Ainsi, le Conseil scientifique rappelle que les mesures sanitaires servent à protéger les personnes les plus à risque, qui ne sont pas seulement les personnes âgées. «Les immunodéprimés représentent jusqu’à 40 % des hospitalisations en réanimation», souligne l’anthropologue du conseil, Laetitia Atlani-Duault. «Le Covid est une maladie de la pauvreté», ajoute Jean-François Delfraissy. Lors de la première vague, la surmortalité était de 134 % en Seine-Saint-Denis contre 99 % pour Paris. En somme, cette épidémie est un test grandeur nature de notre solidarité nationale. «Il faudrait un débat de société sur le niveau de morbidité et de mortalité que l’on accepte par rapport au niveau de restriction que l’on est prêt à accepter», commente l’épidémiologiste Arnaud Fontanet.

Manque de culture scientifique

Même s’il refuse de tirer un bilan de son expérience à l’heure de passer la main, Jean-François Delfraissy concède que le conseil a «sûrement» été instrumentalisé. «Par nous, par vous [les médias, ndlr], par les politiques», ajoute-t-il.

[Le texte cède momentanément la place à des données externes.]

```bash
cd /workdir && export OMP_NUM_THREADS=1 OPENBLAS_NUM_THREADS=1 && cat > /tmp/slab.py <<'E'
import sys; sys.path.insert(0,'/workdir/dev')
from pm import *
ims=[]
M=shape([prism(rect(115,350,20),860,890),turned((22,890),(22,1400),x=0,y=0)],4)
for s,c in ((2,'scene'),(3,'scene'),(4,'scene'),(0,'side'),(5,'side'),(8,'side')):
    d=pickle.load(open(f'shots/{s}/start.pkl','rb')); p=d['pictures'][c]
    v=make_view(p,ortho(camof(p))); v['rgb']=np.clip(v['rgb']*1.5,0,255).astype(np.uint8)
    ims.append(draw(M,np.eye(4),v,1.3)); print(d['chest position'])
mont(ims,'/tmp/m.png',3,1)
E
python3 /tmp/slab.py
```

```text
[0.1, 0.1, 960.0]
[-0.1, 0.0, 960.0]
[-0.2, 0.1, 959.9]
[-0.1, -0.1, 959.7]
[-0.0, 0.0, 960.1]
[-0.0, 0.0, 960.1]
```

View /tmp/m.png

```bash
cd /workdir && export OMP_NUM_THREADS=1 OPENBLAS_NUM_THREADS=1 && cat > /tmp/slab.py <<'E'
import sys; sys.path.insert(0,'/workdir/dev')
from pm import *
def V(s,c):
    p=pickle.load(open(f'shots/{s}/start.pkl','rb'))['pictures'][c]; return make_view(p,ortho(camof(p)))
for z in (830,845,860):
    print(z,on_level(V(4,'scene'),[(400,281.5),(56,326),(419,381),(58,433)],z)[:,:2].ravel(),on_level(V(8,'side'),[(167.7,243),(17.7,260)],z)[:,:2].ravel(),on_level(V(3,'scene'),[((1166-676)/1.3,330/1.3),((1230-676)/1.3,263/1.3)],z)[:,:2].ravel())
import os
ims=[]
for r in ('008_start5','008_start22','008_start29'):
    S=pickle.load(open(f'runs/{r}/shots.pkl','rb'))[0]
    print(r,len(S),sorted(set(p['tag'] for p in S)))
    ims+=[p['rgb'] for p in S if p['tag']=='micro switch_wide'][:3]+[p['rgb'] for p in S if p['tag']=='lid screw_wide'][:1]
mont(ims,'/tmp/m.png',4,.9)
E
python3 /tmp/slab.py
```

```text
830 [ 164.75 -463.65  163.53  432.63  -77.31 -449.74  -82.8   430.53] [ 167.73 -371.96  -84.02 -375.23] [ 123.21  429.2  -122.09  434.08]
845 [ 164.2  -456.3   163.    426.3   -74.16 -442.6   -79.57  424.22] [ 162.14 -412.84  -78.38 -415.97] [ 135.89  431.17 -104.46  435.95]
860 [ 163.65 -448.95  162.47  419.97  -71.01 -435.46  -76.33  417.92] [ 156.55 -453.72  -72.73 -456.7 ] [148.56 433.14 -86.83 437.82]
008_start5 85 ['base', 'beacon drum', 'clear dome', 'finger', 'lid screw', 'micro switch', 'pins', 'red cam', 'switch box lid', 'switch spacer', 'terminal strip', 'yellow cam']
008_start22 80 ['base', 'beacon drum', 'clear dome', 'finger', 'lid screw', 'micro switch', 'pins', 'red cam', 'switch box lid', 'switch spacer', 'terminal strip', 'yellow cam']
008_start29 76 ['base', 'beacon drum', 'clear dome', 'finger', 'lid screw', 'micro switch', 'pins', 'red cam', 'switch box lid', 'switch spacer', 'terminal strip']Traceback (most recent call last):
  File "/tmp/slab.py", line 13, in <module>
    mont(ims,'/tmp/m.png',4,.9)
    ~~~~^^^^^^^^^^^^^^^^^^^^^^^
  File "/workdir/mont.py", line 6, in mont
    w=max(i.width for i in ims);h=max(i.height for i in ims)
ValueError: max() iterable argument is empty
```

On rappelle que le gouvernement a systématiquement publié les avis du Conseil après l’annonce des décisions prises, diminuant d’autant plus leur écho médiatique. Cela n’a pas empêché certains médias de s’appuyer sur ces documents touffus pour nourrir une critique argumentée de la gestion de la pandémie par les pouvoirs publics.

Le Conseil donne enfin quelques pistes pour améliorer les relations entre la communauté scientifique et le monde politique à l’avenir. Car si l’instance disparaît, un «comité de veille et d’anticipation des risques sanitaires» placé auprès des ministres chargés de la santé et de la recherche devrait voir le jour. Il faisait l’objet d’un article, retiré depuis, dans le projet de loi «de veille et de sécurité sanitaire» tel qu’il a été déposé au Conseil d’Etat.

«Ce comité doit permettre d’éclairer les pouvoirs publics dans leur démarche de surveillance de l’évolution de l’épidémie de Covid-19 mais aussi, plus largement, d’identification et de suivi des autres menaces sanitaires auxquelles le pays pourrait être confronté à l’avenir», note le Conseil d’Etat. Le Conseil scientifique insiste sur l’importance de la pluridisciplinarité et de la diffusion large de ses avis.

Le ministère de la Santé évoque pour Libération un futur comité créé «sur les mêmes principes d’indépendance, de transparence et d’agilité». Il aura un rôle de veille, d’anticipation des crises mais aussi de conseil lorsqu’elles surgiront. Il aura une approche globale de la santé, car «les risques sont non seulement infectieux mais aussi liés à la qualité de l’air, de l’eau et de la terre, et à l’impact du changement climatique», précise le ministère.

Il émet aussi une recommandation pour la création d’un Conseil de la science pour «essayer de rapprocher les plus grands scientifiques français dans leur domaine et les plus hautes autorités de ce pays», selon Jean-François Delfraissy. C’est peut-être la grande leçon cette crise sanitaire : le manque de culture scientifique des politiques de tous bords en France. Il serait temps d’y remédier.